Acoustic cavitation—the formation and implosive collapse of bubbles—occurs when a liquid is exposed to intense sound. Cavitation can produce white noise, sonochemical reactions, erosion of hard materials, rupture of living cells and the emission of light, or sonoluminescence1,2. The concentration of energy during the collapse is enormous: the energy of an emitted photon can exceed the energy density of the sound field by about twelve orders of magnitude3, and it has long been predicted that the interior bubble temperature reaches thousands of degrees Kelvin during collapse. But experimental measurements4,5 of conditions inside cavitating bubbles are scarce, and there have been no studies of interior temperature as a function of experimental parameters. Here we use multi-bubble sonoluminescence from excited states of metal atoms as a spectroscopic probe of temperatures inside cavitating bubbles.
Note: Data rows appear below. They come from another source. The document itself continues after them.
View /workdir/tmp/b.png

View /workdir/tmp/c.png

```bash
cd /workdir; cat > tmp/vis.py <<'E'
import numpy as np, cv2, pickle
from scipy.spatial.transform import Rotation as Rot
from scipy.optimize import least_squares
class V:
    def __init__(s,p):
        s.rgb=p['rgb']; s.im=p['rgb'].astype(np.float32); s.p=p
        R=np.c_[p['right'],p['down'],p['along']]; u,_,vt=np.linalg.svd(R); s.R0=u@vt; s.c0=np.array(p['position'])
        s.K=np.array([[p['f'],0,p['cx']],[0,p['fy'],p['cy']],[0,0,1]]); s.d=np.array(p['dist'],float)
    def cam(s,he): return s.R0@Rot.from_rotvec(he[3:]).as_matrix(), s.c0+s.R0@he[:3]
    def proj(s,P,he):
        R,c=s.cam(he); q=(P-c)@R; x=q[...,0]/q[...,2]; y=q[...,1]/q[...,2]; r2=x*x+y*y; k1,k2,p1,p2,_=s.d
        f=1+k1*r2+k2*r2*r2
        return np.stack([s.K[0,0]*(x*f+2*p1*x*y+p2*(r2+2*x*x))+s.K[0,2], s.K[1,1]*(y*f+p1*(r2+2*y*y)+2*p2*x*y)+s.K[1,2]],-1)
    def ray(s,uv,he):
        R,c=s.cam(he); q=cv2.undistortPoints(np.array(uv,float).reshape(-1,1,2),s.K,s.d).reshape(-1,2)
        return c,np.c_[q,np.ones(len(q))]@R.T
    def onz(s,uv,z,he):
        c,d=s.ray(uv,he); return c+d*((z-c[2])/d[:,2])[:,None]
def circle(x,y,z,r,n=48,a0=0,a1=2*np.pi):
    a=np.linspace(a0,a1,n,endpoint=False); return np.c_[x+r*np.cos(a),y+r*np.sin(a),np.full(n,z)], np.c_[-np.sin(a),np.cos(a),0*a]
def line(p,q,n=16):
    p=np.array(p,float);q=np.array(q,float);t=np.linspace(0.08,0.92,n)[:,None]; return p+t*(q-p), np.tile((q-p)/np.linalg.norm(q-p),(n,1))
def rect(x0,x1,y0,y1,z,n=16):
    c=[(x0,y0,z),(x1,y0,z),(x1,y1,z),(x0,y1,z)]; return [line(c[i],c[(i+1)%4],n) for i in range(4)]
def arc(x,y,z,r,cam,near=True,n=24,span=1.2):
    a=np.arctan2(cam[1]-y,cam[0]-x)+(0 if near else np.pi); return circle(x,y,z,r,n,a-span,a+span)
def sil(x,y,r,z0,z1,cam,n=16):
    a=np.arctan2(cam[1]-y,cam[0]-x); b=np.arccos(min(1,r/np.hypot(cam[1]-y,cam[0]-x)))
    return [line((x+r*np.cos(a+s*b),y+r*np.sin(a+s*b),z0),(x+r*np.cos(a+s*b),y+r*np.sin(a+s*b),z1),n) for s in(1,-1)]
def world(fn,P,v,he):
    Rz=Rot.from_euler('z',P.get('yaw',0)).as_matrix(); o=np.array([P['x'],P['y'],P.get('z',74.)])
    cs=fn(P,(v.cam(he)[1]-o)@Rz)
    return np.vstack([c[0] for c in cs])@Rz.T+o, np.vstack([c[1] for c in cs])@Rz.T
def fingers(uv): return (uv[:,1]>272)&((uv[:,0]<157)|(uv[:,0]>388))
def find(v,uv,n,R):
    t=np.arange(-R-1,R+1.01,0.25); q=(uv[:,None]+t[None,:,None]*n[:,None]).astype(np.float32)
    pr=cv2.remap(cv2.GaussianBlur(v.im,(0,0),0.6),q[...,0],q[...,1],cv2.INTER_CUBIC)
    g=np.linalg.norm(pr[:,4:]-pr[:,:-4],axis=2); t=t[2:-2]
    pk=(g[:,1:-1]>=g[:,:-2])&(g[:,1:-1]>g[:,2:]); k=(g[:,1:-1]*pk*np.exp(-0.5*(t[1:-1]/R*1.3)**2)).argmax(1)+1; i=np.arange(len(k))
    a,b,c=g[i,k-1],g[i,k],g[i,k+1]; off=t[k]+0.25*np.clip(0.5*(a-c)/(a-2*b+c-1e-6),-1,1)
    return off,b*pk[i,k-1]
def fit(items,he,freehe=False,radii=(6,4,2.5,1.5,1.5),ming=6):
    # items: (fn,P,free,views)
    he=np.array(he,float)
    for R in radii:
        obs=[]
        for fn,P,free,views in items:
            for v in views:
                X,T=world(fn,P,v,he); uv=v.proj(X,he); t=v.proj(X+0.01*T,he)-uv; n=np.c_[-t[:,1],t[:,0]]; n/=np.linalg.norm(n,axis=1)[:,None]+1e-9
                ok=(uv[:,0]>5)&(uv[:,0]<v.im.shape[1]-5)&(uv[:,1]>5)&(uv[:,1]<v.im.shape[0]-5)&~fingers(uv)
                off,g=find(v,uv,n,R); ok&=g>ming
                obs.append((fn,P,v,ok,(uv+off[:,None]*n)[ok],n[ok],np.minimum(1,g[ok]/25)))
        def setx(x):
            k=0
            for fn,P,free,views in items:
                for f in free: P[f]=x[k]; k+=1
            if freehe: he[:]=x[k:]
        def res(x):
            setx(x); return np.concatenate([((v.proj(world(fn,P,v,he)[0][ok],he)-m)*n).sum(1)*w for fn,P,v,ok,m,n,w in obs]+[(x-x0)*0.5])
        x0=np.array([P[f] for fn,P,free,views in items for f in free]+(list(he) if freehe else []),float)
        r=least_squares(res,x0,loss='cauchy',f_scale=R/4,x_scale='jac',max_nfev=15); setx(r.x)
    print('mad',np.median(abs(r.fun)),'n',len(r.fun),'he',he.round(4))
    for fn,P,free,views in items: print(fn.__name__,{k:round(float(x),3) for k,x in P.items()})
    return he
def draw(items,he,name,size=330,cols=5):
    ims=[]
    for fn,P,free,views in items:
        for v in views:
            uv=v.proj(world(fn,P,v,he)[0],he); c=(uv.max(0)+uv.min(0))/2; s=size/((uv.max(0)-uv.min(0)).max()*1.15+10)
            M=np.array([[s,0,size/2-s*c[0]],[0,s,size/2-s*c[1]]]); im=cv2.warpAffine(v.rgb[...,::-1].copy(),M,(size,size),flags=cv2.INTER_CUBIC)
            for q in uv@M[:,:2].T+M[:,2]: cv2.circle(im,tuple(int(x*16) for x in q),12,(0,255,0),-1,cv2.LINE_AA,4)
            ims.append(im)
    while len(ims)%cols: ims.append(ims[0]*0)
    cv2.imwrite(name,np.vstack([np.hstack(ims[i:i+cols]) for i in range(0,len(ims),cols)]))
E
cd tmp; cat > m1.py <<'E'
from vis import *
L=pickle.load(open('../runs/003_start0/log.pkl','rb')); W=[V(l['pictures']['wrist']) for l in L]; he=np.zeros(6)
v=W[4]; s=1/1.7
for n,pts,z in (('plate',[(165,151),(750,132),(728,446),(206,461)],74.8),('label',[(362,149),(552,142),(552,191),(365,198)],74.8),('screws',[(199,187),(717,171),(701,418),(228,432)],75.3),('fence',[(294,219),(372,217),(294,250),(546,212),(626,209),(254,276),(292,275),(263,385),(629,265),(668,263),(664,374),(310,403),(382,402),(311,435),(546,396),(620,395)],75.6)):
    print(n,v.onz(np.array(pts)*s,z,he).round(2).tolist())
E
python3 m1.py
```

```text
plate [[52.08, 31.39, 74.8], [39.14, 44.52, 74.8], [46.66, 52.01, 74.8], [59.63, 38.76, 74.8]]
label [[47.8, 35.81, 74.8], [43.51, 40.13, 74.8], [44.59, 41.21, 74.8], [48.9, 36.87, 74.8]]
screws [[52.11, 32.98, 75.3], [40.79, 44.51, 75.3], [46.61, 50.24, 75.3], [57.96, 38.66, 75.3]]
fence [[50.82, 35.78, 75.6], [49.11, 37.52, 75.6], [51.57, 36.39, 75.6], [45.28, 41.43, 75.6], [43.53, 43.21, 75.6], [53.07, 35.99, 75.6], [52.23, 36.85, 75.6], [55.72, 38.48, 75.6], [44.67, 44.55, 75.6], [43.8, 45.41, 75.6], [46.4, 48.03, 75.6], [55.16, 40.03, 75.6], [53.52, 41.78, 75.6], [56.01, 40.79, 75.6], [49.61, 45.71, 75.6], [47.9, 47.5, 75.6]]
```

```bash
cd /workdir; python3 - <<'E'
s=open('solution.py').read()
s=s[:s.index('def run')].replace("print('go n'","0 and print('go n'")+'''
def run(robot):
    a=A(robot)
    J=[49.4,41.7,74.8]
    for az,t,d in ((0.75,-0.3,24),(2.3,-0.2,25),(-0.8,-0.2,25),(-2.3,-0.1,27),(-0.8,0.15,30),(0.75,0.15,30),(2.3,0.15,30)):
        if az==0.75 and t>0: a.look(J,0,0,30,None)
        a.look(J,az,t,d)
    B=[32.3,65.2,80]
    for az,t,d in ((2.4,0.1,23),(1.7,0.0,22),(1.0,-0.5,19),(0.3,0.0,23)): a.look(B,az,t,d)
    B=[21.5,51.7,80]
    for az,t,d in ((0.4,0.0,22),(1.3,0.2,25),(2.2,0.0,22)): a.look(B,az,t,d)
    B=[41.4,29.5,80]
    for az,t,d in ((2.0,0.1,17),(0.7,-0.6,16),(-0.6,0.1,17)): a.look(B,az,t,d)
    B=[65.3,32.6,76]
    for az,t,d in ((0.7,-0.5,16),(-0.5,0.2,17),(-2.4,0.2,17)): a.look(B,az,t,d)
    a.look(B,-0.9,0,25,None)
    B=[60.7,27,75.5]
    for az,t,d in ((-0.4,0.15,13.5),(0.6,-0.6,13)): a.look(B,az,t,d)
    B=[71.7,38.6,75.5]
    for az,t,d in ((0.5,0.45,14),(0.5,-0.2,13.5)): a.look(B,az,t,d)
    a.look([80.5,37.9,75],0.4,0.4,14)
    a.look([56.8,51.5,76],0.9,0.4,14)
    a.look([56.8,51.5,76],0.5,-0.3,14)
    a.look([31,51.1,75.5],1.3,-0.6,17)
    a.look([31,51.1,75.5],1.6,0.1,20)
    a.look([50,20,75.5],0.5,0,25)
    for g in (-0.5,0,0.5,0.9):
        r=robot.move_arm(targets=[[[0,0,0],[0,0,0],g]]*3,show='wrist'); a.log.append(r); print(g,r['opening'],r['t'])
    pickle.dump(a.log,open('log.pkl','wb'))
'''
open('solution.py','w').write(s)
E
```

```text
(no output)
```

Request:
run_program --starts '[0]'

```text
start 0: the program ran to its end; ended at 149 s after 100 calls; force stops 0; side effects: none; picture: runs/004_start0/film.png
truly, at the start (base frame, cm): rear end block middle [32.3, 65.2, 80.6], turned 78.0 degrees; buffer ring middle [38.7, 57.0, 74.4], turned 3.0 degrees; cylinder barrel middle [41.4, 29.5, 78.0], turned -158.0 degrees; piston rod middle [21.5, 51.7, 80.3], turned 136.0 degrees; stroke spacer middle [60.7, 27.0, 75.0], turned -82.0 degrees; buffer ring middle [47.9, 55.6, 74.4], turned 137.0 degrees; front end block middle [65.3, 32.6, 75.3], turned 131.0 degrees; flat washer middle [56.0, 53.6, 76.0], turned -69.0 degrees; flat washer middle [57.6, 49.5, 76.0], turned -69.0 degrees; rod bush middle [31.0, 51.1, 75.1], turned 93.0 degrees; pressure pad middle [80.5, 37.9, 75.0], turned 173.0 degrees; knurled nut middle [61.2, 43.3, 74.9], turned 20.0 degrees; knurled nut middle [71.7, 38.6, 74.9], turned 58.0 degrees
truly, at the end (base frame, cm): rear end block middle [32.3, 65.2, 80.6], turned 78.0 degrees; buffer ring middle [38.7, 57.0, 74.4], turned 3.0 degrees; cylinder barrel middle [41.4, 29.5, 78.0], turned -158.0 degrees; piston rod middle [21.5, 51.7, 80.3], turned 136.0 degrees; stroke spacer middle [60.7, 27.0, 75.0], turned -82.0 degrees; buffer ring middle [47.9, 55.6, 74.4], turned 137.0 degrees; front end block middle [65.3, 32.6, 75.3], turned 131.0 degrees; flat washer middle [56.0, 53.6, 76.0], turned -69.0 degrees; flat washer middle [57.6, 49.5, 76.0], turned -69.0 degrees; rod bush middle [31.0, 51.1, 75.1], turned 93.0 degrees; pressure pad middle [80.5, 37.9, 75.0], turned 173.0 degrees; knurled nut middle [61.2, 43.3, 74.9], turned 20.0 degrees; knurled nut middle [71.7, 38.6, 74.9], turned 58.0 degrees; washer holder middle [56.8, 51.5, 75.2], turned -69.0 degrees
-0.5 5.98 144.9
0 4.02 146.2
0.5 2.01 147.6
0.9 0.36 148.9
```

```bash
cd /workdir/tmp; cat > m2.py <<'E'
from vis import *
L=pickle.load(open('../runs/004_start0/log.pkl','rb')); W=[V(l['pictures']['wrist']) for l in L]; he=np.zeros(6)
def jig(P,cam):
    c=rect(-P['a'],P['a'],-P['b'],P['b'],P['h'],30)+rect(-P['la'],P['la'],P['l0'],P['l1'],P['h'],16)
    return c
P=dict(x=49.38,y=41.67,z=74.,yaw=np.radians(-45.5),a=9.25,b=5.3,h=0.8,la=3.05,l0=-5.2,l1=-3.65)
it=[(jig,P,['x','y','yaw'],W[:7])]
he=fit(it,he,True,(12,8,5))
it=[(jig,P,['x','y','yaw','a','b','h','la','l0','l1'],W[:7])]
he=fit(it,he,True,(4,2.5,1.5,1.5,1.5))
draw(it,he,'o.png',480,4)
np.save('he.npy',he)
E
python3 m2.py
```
The intense atomic emission allows us to change the properties of the gas–vapour mixture within the bubble, and thus vary the effective emission temperature for multi-bubble sonoluminescence from 5,100 to 2,300 K. We observe emission temperatures that are in accord with those expected from compressional heating during cavitation.

Suggested Citation

  • William B. McNamara & Yuri T. Didenko & Kenneth S. Suslick, 1999. "Sonoluminescence temperatures during multi-bubble cavitation," Nature, Nature, vol. 401(6755), pages 772-775, October.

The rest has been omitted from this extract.